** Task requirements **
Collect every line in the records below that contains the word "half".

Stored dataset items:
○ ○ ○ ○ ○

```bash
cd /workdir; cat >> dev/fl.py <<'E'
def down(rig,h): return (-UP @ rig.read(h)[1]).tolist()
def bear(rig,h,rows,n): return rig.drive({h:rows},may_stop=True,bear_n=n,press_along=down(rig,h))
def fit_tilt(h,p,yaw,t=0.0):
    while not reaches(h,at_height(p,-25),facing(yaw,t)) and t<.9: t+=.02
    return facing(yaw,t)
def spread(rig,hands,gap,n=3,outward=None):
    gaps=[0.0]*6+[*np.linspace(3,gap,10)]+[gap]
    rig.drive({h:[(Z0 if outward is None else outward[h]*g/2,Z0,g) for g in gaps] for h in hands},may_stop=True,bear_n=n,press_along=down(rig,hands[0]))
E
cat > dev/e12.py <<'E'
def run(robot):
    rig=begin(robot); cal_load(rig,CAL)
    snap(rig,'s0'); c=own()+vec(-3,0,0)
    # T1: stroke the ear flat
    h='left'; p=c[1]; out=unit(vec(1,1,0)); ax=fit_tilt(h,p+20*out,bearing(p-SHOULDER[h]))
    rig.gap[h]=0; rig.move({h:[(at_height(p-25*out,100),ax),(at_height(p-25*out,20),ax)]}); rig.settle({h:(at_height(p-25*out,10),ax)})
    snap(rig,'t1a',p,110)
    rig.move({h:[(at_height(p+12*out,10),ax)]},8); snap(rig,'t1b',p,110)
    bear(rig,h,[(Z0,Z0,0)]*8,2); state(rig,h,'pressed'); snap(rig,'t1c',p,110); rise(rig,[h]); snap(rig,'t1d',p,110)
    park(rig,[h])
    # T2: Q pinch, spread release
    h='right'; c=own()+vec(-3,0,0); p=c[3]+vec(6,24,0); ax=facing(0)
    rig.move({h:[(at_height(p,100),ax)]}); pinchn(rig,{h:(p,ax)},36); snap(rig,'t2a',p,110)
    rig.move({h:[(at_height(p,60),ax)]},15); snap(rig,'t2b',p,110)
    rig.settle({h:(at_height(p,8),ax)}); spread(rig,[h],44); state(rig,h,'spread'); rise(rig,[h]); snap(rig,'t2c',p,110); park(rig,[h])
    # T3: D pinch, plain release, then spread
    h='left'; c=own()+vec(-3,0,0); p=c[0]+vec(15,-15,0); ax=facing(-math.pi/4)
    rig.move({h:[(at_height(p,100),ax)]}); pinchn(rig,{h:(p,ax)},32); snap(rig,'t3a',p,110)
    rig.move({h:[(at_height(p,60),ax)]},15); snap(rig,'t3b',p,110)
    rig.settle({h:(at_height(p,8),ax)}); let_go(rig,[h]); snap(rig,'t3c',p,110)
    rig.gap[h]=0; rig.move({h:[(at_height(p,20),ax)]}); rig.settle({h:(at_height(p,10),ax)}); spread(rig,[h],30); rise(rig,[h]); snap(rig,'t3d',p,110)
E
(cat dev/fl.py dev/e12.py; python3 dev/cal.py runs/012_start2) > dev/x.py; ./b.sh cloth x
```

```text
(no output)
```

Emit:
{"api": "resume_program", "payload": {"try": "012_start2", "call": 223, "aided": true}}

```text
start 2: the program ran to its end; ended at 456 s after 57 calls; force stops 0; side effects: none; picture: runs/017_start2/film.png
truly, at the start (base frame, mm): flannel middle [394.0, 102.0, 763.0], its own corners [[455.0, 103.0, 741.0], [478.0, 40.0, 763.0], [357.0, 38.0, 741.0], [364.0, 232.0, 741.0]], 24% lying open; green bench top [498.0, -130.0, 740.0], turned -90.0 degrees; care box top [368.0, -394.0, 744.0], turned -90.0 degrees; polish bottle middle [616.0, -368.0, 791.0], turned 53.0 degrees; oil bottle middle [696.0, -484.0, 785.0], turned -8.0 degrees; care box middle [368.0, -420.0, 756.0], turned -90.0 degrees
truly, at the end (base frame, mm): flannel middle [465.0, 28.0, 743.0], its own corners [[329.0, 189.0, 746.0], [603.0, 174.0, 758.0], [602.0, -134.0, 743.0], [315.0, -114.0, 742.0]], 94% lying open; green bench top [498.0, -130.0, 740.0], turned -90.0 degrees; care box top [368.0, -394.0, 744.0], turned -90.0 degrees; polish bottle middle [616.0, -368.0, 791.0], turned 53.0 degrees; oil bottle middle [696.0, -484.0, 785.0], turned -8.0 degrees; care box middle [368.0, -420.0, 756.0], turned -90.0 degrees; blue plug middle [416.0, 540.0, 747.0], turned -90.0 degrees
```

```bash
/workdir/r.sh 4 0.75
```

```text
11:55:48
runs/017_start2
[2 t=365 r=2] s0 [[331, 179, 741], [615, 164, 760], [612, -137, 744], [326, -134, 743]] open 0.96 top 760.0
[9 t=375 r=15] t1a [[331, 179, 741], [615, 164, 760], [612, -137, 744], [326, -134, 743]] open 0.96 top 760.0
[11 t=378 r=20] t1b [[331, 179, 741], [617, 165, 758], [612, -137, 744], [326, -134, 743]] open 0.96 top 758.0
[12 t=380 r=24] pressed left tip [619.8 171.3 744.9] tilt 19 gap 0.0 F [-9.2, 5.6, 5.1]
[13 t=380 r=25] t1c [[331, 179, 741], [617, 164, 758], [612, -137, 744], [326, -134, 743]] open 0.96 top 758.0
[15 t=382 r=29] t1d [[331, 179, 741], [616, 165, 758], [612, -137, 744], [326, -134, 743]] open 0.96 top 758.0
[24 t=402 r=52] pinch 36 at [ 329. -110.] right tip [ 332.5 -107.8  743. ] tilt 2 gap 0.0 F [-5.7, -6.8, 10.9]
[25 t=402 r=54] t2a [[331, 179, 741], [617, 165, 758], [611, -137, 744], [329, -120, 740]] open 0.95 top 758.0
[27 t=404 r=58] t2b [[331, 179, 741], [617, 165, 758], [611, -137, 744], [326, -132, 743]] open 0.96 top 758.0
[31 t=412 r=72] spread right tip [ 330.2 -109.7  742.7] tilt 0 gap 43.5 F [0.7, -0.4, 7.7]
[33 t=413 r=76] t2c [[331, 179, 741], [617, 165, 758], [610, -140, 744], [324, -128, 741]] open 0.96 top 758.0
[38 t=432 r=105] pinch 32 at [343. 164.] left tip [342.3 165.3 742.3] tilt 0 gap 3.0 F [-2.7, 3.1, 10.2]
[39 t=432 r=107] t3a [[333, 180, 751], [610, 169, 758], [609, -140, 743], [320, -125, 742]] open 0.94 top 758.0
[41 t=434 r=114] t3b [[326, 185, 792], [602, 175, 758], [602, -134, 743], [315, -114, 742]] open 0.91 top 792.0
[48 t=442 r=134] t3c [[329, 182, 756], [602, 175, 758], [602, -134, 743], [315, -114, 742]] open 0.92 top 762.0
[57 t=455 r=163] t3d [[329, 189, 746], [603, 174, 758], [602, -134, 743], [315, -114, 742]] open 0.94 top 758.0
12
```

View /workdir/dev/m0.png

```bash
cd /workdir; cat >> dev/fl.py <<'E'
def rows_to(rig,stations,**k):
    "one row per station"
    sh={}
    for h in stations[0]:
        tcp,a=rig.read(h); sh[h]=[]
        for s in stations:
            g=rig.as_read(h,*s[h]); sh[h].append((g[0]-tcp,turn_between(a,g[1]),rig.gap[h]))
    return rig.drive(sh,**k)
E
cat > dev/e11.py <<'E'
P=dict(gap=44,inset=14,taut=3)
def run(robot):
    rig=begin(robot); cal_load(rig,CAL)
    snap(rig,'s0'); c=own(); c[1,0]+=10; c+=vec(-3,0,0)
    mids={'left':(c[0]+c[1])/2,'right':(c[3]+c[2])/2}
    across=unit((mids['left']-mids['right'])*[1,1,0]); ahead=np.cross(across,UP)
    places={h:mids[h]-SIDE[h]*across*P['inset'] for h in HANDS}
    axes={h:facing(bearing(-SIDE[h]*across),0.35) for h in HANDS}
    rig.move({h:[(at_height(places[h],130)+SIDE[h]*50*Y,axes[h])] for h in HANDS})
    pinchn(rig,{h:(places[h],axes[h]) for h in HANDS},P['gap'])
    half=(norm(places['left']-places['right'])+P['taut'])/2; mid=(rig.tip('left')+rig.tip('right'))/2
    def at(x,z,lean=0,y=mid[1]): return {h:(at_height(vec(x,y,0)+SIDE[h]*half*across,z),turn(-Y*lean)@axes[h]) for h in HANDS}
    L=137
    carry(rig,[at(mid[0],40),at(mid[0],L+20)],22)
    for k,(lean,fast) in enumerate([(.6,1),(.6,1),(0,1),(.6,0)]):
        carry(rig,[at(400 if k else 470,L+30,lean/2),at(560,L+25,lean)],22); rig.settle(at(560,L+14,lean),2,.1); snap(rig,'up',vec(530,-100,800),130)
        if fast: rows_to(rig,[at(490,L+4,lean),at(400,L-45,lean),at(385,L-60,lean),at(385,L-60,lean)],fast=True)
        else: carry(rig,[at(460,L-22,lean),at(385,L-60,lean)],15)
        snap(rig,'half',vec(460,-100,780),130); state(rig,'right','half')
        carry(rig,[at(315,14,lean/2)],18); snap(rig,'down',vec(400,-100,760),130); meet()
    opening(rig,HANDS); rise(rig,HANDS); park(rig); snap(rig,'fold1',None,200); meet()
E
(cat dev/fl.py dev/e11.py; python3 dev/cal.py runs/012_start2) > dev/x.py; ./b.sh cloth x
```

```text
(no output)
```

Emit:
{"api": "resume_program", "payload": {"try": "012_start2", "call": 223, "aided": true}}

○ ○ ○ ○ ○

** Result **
    half=(norm(places['left']-places['right'])+P['taut'])/2; mid=(rig.tip('left')+rig.tip('right'))/2
    def at(x,z,lean=0,y=mid[1]): return {h:(at_height(vec(x,y,0)+SIDE[h]*half*across,z),turn(-Y*lean)@axes[h]) for h in HANDS}
        snap(rig,'half',vec(460,-100,780),130); state(rig,'right','half')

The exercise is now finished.